= The Center to Prevent Youth Violence =

American gun violence prevention organization

The Center to Prevent Youth Violence (CPYV), originally known as PAX, was a non-profit organization co-founded in 1998 by Daniel Gross and Talmage Cooley, seeking to end gun violence in America.

In 2011, PAX changed its name to The Center to Prevent Youth Violence. The organization merged with the Brady Campaign in 2012. While Talmage Cooley remained on the organization's Board of Trustees until the merger, Daniel Gross became President of the Brady Campaign .

== Parent-focused programs ==
CPYV created two parent-focused programs aimed at educating parents about simple steps they can take to reduce the risk of violence affecting their children.

=== ASK ===
The ASK campaign launched in 2000 in partnership with the American Academy of Pediatrics. The campaign aimed to inform and inspire parents to ask about the presence of firearms in the homes where their children play (i.e. the homes of friends and relatives).

In October 2017, the US Government Accountability Office (GAO) released a report after evaluating 16 programs, and found the ASK program to be the only national program that effectively promoted awareness of safe storage.

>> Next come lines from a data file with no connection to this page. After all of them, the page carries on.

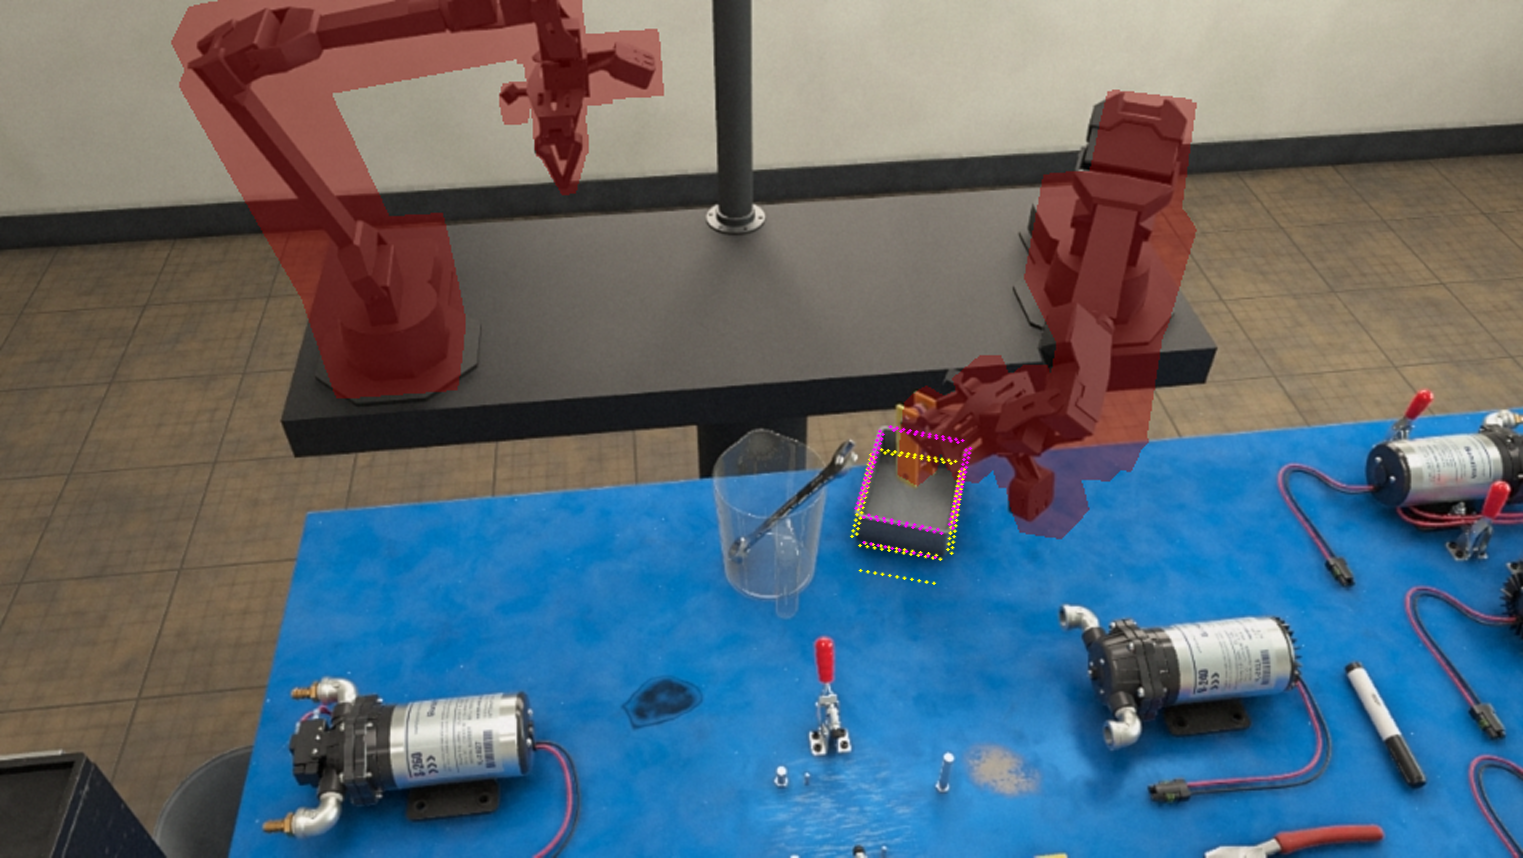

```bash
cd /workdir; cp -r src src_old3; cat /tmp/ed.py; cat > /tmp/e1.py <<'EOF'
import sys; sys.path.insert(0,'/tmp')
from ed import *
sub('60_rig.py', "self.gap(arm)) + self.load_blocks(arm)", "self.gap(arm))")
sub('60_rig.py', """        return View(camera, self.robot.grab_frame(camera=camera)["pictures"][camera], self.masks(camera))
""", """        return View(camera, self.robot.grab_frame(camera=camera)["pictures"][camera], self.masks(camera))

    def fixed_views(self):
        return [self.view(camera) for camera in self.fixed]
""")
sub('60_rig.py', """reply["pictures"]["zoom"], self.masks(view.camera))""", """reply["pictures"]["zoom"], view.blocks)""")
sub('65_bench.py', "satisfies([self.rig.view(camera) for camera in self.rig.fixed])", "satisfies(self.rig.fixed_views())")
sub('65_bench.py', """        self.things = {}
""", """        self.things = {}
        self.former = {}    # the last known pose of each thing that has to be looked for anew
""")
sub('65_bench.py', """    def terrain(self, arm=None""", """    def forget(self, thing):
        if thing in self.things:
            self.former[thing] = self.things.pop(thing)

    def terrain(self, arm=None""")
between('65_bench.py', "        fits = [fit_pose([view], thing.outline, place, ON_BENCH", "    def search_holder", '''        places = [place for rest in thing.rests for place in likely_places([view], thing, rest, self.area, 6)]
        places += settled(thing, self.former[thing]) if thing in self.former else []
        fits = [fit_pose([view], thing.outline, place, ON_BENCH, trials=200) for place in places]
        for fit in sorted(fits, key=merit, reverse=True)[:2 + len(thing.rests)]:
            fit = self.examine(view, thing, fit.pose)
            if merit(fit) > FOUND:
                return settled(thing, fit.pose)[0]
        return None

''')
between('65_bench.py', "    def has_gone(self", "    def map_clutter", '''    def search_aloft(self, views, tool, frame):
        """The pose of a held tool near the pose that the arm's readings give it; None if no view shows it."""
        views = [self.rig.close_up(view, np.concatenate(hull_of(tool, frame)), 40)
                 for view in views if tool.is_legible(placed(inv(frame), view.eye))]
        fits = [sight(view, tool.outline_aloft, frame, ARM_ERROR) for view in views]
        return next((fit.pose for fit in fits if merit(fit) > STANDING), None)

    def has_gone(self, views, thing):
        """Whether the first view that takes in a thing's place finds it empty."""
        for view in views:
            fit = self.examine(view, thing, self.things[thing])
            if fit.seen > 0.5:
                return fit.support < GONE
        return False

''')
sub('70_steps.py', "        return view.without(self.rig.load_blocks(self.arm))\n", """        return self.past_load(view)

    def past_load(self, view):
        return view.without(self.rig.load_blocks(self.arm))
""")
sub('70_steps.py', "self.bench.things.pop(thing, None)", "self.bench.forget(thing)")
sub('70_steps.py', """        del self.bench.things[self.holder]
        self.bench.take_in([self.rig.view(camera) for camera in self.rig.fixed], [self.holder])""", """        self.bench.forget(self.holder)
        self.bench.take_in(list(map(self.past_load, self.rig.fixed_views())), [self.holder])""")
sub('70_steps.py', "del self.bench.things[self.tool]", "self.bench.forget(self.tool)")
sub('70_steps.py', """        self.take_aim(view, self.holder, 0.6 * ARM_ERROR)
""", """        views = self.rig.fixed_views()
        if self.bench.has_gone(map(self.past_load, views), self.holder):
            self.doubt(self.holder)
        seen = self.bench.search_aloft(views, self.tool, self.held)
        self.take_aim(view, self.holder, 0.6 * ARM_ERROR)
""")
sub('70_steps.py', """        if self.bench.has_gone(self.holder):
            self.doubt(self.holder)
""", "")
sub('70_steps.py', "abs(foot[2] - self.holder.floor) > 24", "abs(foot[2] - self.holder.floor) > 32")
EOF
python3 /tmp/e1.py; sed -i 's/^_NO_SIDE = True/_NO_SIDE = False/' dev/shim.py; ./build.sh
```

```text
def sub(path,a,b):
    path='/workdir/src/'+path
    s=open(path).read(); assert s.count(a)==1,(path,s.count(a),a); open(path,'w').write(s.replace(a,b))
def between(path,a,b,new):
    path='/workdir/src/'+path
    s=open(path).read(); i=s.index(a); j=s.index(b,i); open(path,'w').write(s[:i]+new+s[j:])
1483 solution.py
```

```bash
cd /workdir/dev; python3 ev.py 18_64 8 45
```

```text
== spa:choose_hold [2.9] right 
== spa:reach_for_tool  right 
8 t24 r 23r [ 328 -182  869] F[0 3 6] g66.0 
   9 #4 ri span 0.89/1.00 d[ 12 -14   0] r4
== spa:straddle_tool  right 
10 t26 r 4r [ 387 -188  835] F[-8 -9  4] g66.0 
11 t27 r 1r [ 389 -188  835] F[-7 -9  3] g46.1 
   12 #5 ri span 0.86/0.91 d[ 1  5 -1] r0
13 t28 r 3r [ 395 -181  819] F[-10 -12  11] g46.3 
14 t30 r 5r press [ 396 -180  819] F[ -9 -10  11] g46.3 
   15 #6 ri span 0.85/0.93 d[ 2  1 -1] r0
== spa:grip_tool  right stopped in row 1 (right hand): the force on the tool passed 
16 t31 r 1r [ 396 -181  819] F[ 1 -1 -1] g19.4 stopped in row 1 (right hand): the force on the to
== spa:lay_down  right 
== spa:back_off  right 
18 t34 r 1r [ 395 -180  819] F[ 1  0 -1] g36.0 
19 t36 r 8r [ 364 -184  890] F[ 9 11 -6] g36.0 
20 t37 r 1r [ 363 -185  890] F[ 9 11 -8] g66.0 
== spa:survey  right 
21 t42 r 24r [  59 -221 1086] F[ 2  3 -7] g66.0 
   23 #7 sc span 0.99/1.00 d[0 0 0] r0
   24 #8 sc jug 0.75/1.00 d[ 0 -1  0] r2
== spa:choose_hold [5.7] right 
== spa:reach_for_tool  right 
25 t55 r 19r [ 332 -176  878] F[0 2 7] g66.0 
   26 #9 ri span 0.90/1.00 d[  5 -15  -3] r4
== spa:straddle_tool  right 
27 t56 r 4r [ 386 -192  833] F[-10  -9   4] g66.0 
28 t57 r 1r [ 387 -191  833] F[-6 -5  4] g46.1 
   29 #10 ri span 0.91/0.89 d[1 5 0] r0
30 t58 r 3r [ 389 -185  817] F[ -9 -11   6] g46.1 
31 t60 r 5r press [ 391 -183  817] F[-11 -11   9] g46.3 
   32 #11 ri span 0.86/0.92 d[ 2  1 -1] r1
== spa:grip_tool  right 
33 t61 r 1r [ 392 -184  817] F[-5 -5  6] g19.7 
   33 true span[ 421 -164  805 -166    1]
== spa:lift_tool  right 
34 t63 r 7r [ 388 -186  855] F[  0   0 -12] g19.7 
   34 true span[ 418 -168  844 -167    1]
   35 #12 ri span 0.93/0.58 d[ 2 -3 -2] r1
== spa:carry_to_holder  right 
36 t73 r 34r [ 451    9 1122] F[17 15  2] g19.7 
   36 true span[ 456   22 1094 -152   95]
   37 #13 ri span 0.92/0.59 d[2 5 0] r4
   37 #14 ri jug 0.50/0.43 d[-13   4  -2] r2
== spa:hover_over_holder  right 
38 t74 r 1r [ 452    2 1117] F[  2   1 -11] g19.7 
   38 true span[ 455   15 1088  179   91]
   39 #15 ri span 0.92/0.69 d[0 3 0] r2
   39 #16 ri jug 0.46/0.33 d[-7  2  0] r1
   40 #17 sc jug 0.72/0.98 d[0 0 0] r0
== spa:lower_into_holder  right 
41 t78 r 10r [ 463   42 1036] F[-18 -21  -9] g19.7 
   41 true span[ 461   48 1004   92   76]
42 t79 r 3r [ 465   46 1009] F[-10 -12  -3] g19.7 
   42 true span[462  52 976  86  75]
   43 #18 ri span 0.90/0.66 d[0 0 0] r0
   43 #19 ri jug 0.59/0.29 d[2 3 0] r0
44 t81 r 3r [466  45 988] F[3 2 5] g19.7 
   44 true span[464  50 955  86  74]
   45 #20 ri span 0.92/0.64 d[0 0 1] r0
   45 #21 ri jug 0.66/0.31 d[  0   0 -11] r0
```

=== Suicide-Proof Your Home ===
The Suicide-Proofing Initiative was launched in September 2011 in partnership with the Rhode Island Department of Health under a youth suicide prevention grant from SAMHSA. This program was based on research conducted by the Harvard School of Public Health, which illustrated that preventing youth access to lethal means of suicide reduces the likelihood that a young person will die from suicide.

==Youth-focused programs==
CPYV believes that young people have the power to prevent violence. The SPEAK UP campaign and hotline give youth the tools and motivation to help keep their communities safe.

=== Speak Up ===
The Speak Up Campaign (and its hotline) was launched in 2002 based on the insight that young people who are not involved in violence often have information regarding impending violence. Speak Up encouraged youth to “speak up” about threats of violence they hear about, either by telling an adult who can help or by calling its anonymous, national hotline. The Speak Up program, including its hotline, was discontinued on December 31, 2018.